Les résultats du mois d’août sont meilleurs que ce qu’attendait le consensus des prévisionnistes. En fait, la baisse de 54 000 emplois représente environ la moitié des pertes appréhendées. De plus, les données du mois de juin et de juillet ont été révisées à la hausse. Avec les progressions de l’indice ISM manufacturier, publié jeudi, et de la confiance des consommateurs, mardi, les plus récentes nouvelles concernant l’économie américaine sont décidément plus encourageantes. 

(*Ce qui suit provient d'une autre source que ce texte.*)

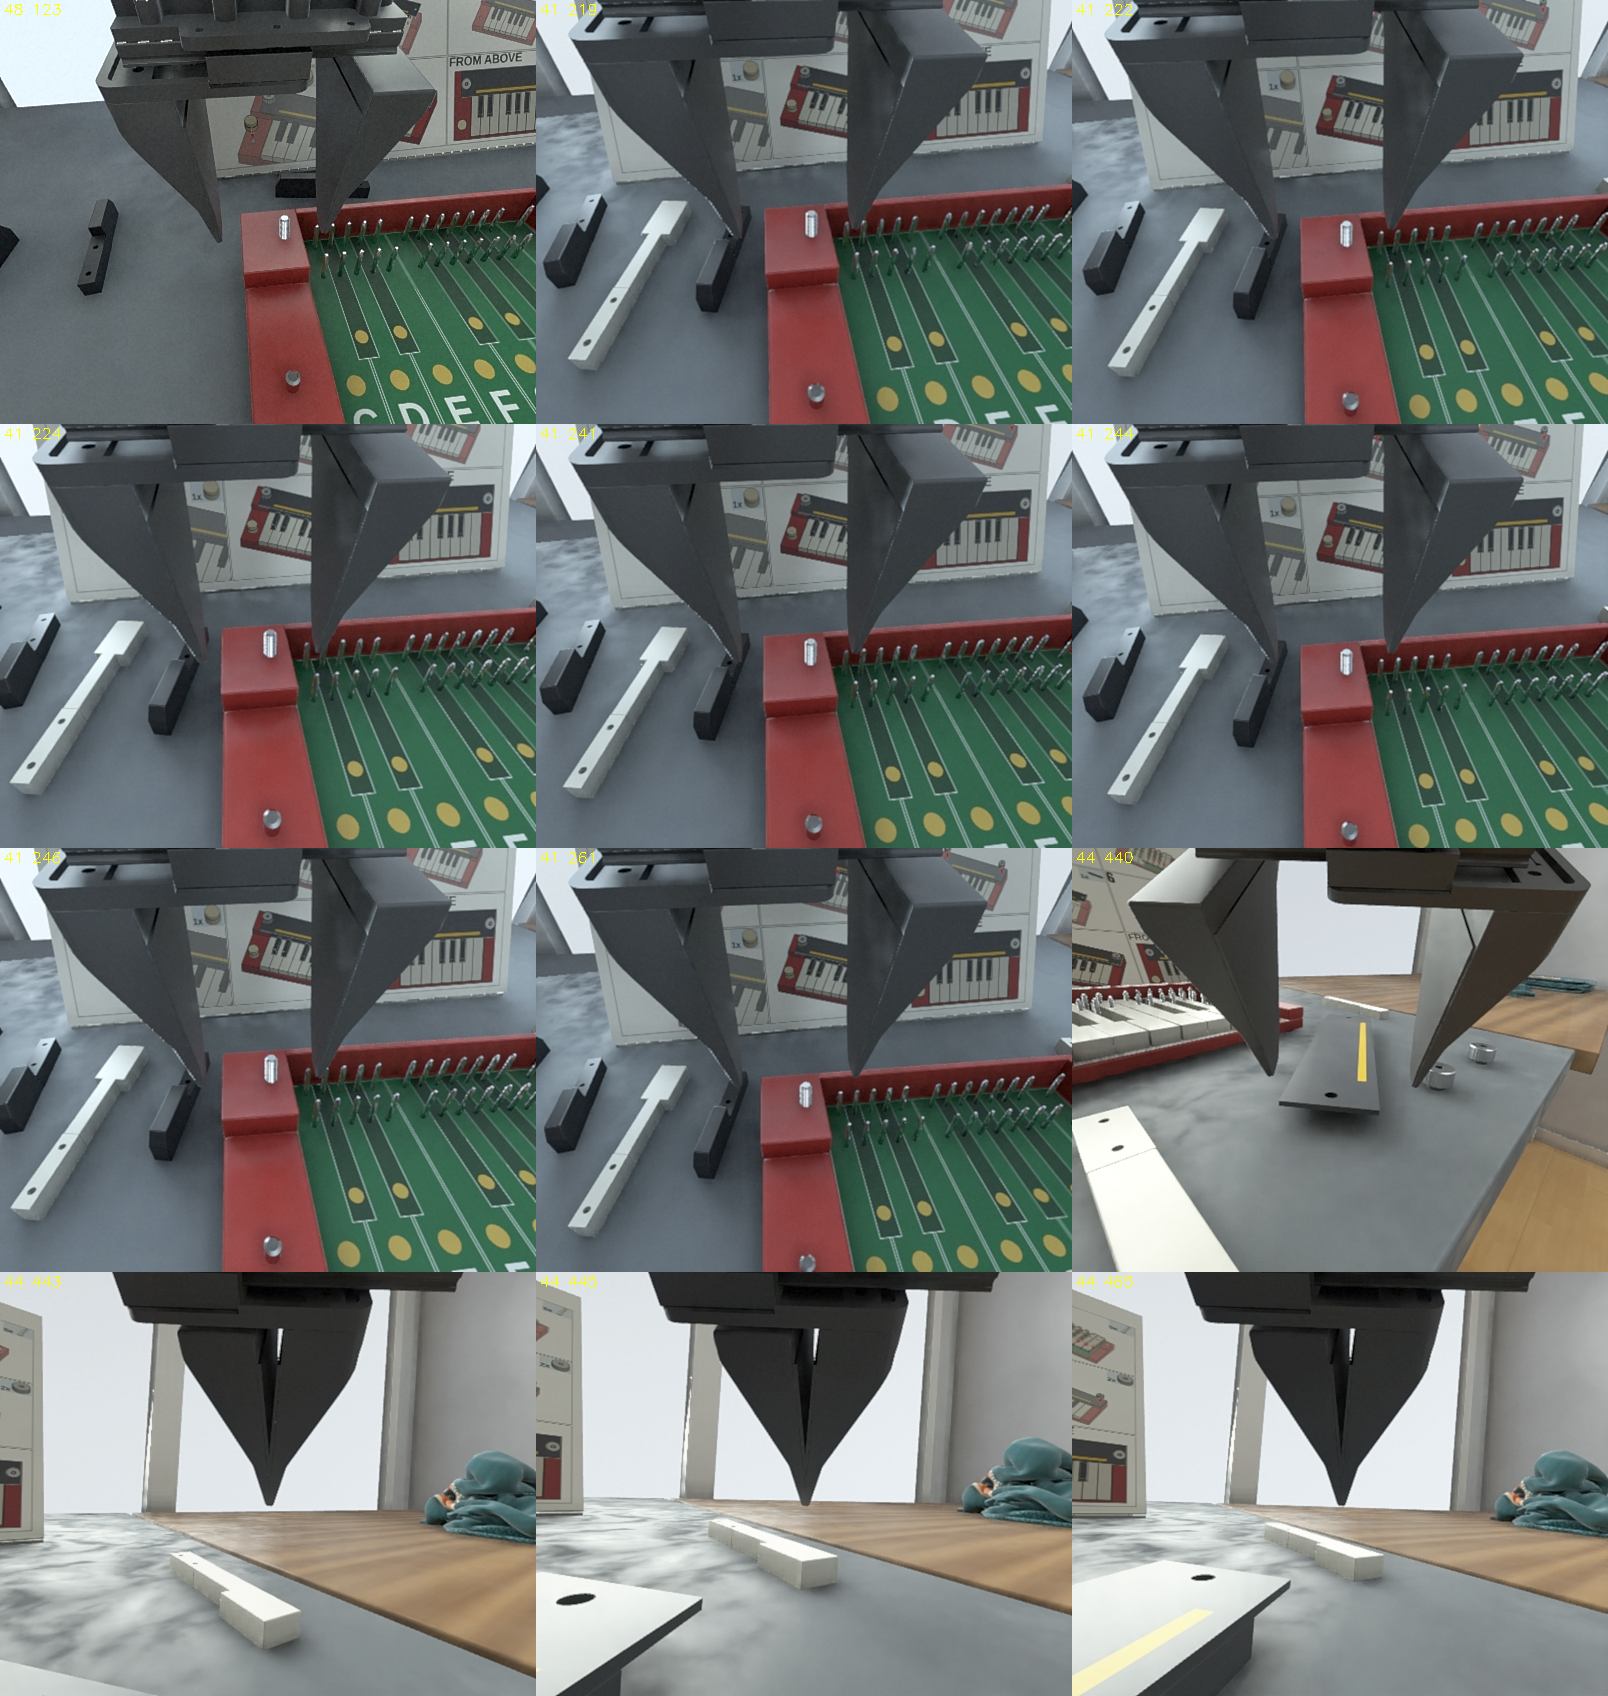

La croissance de l’emploi privé demeure néanmoins lente. Le gain de 67 000 en août reste plus faible que celui de 107 000 effectué en juillet. La différence provient notamment d’un changement d’habitudes dans la mise à niveau saisonnière d’usines du secteur automobile. Ce dernier a gagné 22 300 en juillet pour en perdre 21 600 en août. La hausse de l’emploi privé reste aussi timide par rapport à celles enregistrées à la fin de l’hiver. De plus, certains secteurs, comme la construction résidentielle, le commerce de détail et le secteur financier recommencent à accumuler les pertes d’emplois. 

Implications: Le marché du travail a mieux fait en août que les attentes qui étaient passablement faibles. L’emploi dans le secteur privé continue de s’améliorer, mais la progression demeure lente, ce qui est compatible avec la croissance molle prévue pour l’économie américaine.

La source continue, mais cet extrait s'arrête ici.